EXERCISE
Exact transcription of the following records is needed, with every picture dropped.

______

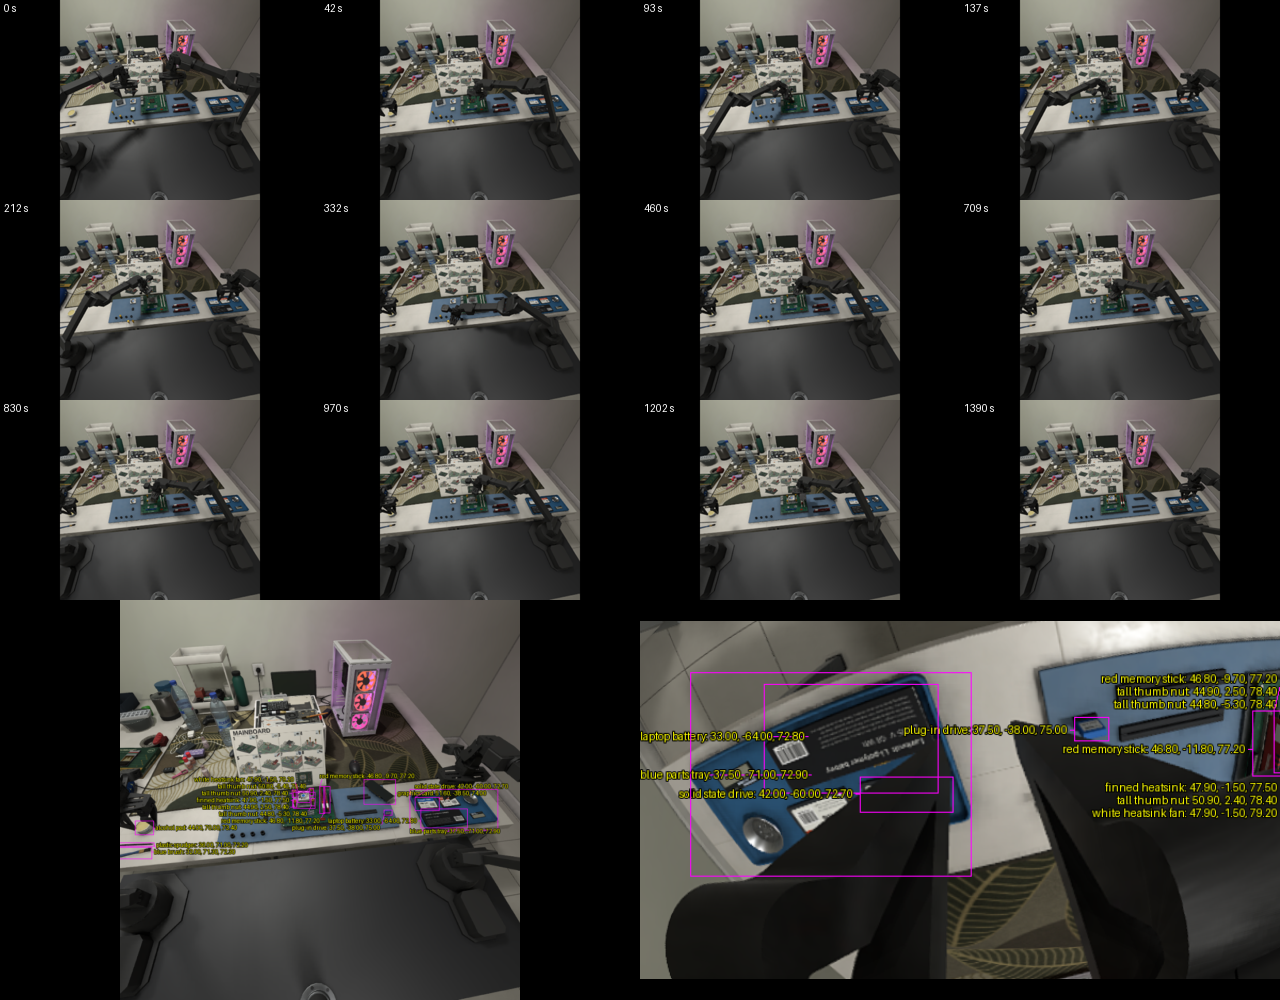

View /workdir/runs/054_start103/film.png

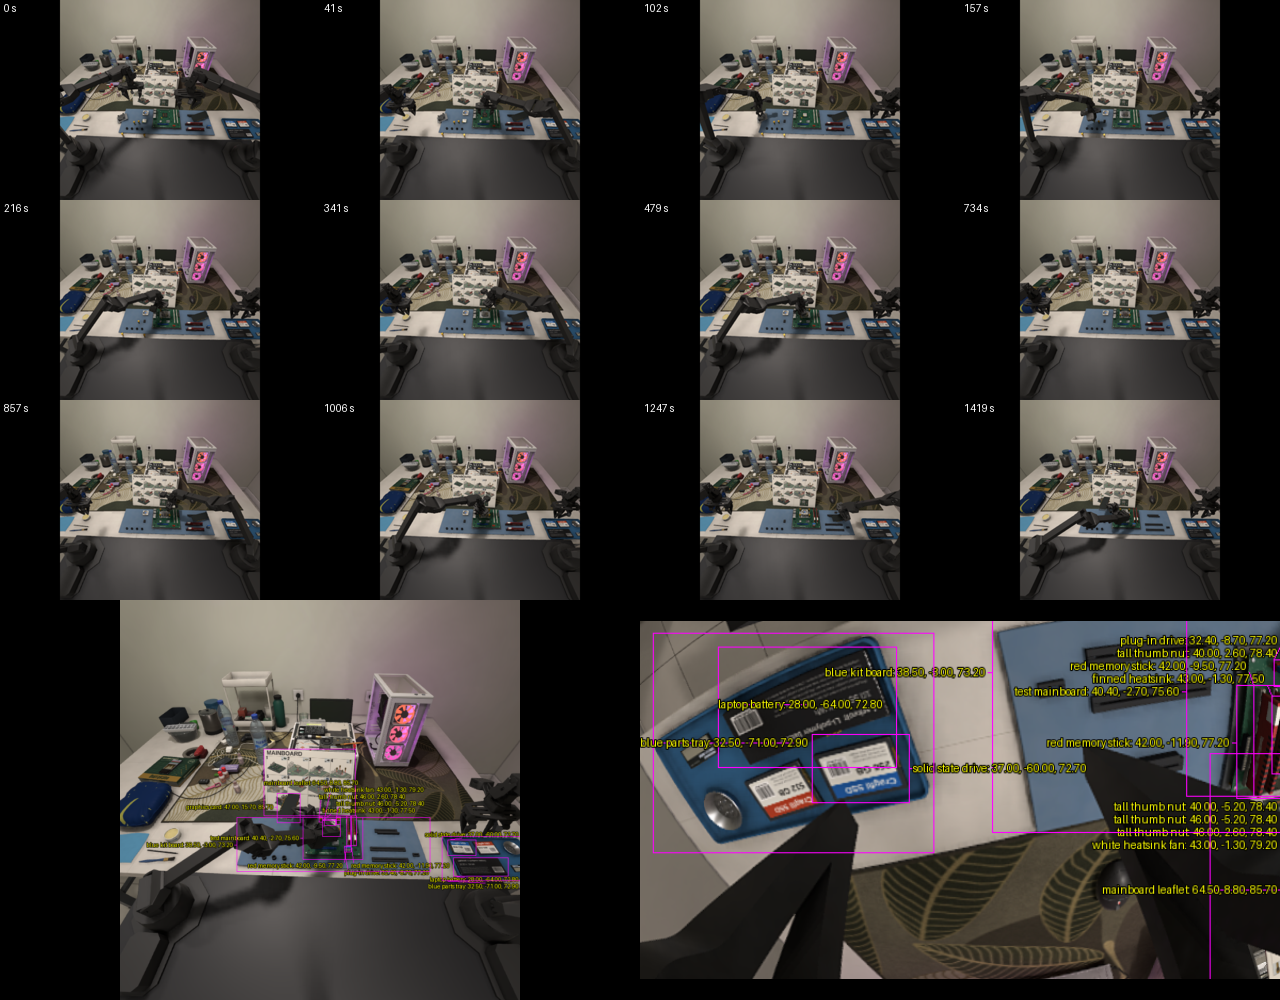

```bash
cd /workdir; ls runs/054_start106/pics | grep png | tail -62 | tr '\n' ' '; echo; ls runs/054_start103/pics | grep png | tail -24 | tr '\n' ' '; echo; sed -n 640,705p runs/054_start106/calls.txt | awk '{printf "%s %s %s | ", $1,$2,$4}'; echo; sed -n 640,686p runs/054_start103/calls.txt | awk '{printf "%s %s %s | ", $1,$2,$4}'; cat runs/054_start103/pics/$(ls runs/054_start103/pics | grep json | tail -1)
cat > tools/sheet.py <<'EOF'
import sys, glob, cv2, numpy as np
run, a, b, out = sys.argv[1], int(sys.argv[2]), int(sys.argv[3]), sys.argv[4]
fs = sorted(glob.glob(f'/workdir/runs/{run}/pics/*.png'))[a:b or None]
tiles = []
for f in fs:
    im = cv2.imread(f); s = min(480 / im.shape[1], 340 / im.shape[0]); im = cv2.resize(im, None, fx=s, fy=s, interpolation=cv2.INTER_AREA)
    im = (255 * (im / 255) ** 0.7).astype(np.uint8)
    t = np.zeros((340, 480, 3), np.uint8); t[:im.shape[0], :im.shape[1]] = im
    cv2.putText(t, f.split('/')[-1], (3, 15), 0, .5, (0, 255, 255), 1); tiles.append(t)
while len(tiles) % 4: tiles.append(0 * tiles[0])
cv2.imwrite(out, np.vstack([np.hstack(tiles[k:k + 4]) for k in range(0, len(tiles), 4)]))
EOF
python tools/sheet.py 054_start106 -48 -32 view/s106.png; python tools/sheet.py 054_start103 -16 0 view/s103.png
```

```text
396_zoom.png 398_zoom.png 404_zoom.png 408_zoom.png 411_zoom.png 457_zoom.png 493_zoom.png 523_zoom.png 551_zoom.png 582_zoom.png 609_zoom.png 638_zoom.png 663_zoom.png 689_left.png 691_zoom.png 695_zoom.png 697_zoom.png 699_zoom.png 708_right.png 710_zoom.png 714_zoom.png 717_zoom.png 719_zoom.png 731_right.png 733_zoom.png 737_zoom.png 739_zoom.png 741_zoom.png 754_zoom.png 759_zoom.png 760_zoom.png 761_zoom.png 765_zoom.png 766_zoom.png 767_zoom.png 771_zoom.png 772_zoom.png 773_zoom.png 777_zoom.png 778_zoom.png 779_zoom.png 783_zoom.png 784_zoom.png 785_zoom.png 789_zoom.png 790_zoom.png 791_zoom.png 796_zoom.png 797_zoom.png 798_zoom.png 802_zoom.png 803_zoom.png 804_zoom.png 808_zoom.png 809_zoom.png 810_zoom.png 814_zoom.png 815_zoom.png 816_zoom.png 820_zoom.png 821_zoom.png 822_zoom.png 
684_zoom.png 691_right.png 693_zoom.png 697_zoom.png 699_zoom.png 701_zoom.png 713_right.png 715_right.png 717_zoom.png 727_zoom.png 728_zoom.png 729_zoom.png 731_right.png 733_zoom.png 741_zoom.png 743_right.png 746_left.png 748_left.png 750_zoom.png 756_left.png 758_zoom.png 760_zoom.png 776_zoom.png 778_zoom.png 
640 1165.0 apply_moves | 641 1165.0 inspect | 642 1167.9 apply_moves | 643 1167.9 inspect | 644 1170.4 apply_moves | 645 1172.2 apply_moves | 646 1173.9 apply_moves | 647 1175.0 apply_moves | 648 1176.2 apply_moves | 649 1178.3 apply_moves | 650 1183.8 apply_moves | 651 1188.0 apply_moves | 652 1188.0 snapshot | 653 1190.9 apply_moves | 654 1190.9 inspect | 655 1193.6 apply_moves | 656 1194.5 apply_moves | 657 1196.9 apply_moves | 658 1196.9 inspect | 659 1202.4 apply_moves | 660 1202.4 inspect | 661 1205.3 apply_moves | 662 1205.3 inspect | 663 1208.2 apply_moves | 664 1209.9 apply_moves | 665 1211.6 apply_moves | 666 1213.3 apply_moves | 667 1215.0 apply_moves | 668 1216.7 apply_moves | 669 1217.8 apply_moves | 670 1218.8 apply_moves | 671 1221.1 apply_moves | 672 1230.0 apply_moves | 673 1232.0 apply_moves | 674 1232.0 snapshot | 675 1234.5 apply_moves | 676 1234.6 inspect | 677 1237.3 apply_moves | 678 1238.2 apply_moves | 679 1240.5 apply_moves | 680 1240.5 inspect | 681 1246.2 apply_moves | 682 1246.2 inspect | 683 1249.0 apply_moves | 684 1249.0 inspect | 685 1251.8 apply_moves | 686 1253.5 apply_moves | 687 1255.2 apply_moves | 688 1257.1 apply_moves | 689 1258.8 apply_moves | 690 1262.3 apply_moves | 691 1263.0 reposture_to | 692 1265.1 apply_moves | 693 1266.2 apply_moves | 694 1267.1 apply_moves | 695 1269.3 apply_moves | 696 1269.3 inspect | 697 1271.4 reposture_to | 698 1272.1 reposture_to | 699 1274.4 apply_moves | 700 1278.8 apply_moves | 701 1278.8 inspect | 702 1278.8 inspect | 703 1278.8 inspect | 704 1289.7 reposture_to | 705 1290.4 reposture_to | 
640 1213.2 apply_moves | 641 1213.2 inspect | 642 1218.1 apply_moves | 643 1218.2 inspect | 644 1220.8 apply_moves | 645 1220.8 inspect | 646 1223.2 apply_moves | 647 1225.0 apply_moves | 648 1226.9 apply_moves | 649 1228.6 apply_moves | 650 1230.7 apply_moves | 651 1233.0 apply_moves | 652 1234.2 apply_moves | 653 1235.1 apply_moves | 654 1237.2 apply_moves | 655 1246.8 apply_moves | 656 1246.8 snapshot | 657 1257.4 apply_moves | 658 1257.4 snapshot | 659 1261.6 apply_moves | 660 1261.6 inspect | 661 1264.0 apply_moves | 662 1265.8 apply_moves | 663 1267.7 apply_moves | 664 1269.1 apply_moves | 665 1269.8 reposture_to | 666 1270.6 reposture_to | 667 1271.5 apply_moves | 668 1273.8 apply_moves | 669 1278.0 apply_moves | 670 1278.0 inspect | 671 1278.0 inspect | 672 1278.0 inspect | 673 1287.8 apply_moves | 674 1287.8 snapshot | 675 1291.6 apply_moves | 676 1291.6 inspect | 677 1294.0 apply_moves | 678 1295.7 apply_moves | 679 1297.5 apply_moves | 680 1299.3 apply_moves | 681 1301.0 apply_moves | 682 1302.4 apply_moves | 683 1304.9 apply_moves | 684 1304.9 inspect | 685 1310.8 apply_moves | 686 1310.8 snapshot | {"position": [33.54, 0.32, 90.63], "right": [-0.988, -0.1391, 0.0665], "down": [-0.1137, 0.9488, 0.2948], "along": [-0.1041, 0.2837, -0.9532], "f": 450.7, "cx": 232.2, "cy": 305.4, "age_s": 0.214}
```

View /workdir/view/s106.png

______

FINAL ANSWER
View /workdir/runs/054_start103/film.png


```bash
cd /workdir; ls runs/054_start106/pics | grep png | tail -62 | tr '\n' ' '; echo; ls runs/054_start103/pics | grep png | tail -24 | tr '\n' ' '; echo; sed -n 640,705p runs/054_start106/calls.txt | awk '{printf "%s %s %s | ", $1,$2,$4}'; echo; sed -n 640,686p runs/054_start103/calls.txt | awk '{printf "%s %s %s | ", $1,$2,$4}'; cat runs/054_start103/pics/$(ls runs/054_start103/pics | grep json | tail -1)
cat > tools/sheet.py <<'EOF'
import sys, glob, cv2, numpy as np
run, a, b, out = sys.argv[1], int(sys.argv[2]), int(sys.argv[3]), sys.argv[4]
fs = sorted(glob.glob(f'/workdir/runs/{run}/pics/*.png'))[a:b or None]
tiles = []
for f in fs:
    im = cv2.imread(f); s = min(480 / im.shape[1], 340 / im.shape[0]); im = cv2.resize(im, None, fx=s, fy=s, interpolation=cv2.INTER_AREA)
    im = (255 * (im / 255) ** 0.7).astype(np.uint8)
    t = np.zeros((340, 480, 3), np.uint8); t[:im.shape[0], :im.shape[1]] = im
    cv2.putText(t, f.split('/')[-1], (3, 15), 0, .5, (0, 255, 255), 1); tiles.append(t)
while len(tiles) % 4: tiles.append(0 * tiles[0])
cv2.imwrite(out, np.vstack([np.hstack(tiles[k:k + 4]) for k in range(0, len(tiles), 4)]))
EOF
python tools/sheet.py 054_start106 -48 -32 view/s106.png; python tools/sheet.py 054_start103 -16 0 view/s103.png
```

```text
396_zoom.png 398_zoom.png 404_zoom.png 408_zoom.png 411_zoom.png 457_zoom.png 493_zoom.png 523_zoom.png 551_zoom.png 582_zoom.png 609_zoom.png 638_zoom.png 663_zoom.png 689_left.png 691_zoom.png 695_zoom.png 697_zoom.png 699_zoom.png 708_right.png 710_zoom.png 714_zoom.png 717_zoom.png 719_zoom.png 731_right.png 733_zoom.png 737_zoom.png 739_zoom.png 741_zoom.png 754_zoom.png 759_zoom.png 760_zoom.png 761_zoom.png 765_zoom.png 766_zoom.png 767_zoom.png 771_zoom.png 772_zoom.png 773_zoom.png 777_zoom.png 778_zoom.png 779_zoom.png 783_zoom.png 784_zoom.png 785_zoom.png 789_zoom.png 790_zoom.png 791_zoom.png 796_zoom.png 797_zoom.png 798_zoom.png 802_zoom.png 803_zoom.png 804_zoom.png 808_zoom.png 809_zoom.png 810_zoom.png 814_zoom.png 815_zoom.png 816_zoom.png 820_zoom.png 821_zoom.png 822_zoom.png 
684_zoom.png 691_right.png 693_zoom.png 697_zoom.png 699_zoom.png 701_zoom.png 713_right.png 715_right.png 717_zoom.png 727_zoom.png 728_zoom.png 729_zoom.png 731_right.png 733_zoom.png 741_zoom.png 743_right.png 746_left.png 748_left.png 750_zoom.png 756_left.png 758_zoom.png 760_zoom.png 776_zoom.png 778_zoom.png 
640 1165.0 apply_moves | 641 1165.0 inspect | 642 1167.9 apply_moves | 643 1167.9 inspect | 644 1170.4 apply_moves | 645 1172.2 apply_moves | 646 1173.9 apply_moves | 647 1175.0 apply_moves | 648 1176.2 apply_moves | 649 1178.3 apply_moves | 650 1183.8 apply_moves | 651 1188.0 apply_moves | 652 1188.0 snapshot | 653 1190.9 apply_moves | 654 1190.9 inspect | 655 1193.6 apply_moves | 656 1194.5 apply_moves | 657 1196.9 apply_moves | 658 1196.9 inspect | 659 1202.4 apply_moves | 660 1202.4 inspect | 661 1205.3 apply_moves | 662 1205.3 inspect | 663 1208.2 apply_moves | 664 1209.9 apply_moves | 665 1211.6 apply_moves | 666 1213.3 apply_moves | 667 1215.0 apply_moves | 668 1216.7 apply_moves | 669 1217.8 apply_moves | 670 1218.8 apply_moves | 671 1221.1 apply_moves | 672 1230.0 apply_moves | 673 1232.0 apply_moves | 674 1232.0 snapshot | 675 1234.5 apply_moves | 676 1234.6 inspect | 677 1237.3 apply_moves | 678 1238.2 apply_moves | 679 1240.5 apply_moves | 680 1240.5 inspect | 681 1246.2 apply_moves | 682 1246.2 inspect | 683 1249.0 apply_moves | 684 1249.0 inspect | 685 1251.8 apply_moves | 686 1253.5 apply_moves | 687 1255.2 apply_moves | 688 1257.1 apply_moves | 689 1258.8 apply_moves | 690 1262.3 apply_moves | 691 1263.0 reposture_to | 692 1265.1 apply_moves | 693 1266.2 apply_moves | 694 1267.1 apply_moves | 695 1269.3 apply_moves | 696 1269.3 inspect | 697 1271.4 reposture_to | 698 1272.1 reposture_to | 699 1274.4 apply_moves | 700 1278.8 apply_moves | 701 1278.8 inspect | 702 1278.8 inspect | 703 1278.8 inspect | 704 1289.7 reposture_to | 705 1290.4 reposture_to | 
640 1213.2 apply_moves | 641 1213.2 inspect | 642 1218.1 apply_moves | 643 1218.2 inspect | 644 1220.8 apply_moves | 645 1220.8 inspect | 646 1223.2 apply_moves | 647 1225.0 apply_moves | 648 1226.9 apply_moves | 649 1228.6 apply_moves | 650 1230.7 apply_moves | 651 1233.0 apply_moves | 652 1234.2 apply_moves | 653 1235.1 apply_moves | 654 1237.2 apply_moves | 655 1246.8 apply_moves | 656 1246.8 snapshot | 657 1257.4 apply_moves | 658 1257.4 snapshot | 659 1261.6 apply_moves | 660 1261.6 inspect | 661 1264.0 apply_moves | 662 1265.8 apply_moves | 663 1267.7 apply_moves | 664 1269.1 apply_moves | 665 1269.8 reposture_to | 666 1270.6 reposture_to | 667 1271.5 apply_moves | 668 1273.8 apply_moves | 669 1278.0 apply_moves | 670 1278.0 inspect | 671 1278.0 inspect | 672 1278.0 inspect | 673 1287.8 apply_moves | 674 1287.8 snapshot | 675 1291.6 apply_moves | 676 1291.6 inspect | 677 1294.0 apply_moves | 678 1295.7 apply_moves | 679 1297.5 apply_moves | 680 1299.3 apply_moves | 681 1301.0 apply_moves | 682 1302.4 apply_moves | 683 1304.9 apply_moves | 684 1304.9 inspect | 685 1310.8 apply_moves | 686 1310.8 snapshot | {"position": [33.54, 0.32, 90.63], "right": [-0.988, -0.1391, 0.0665], "down": [-0.1137, 0.9488, 0.2948], "along": [-0.1041, 0.2837, -0.9532], "f": 450.7, "cx": 232.2, "cy": 305.4, "age_s": 0.214}
```

View /workdir/view/s106.png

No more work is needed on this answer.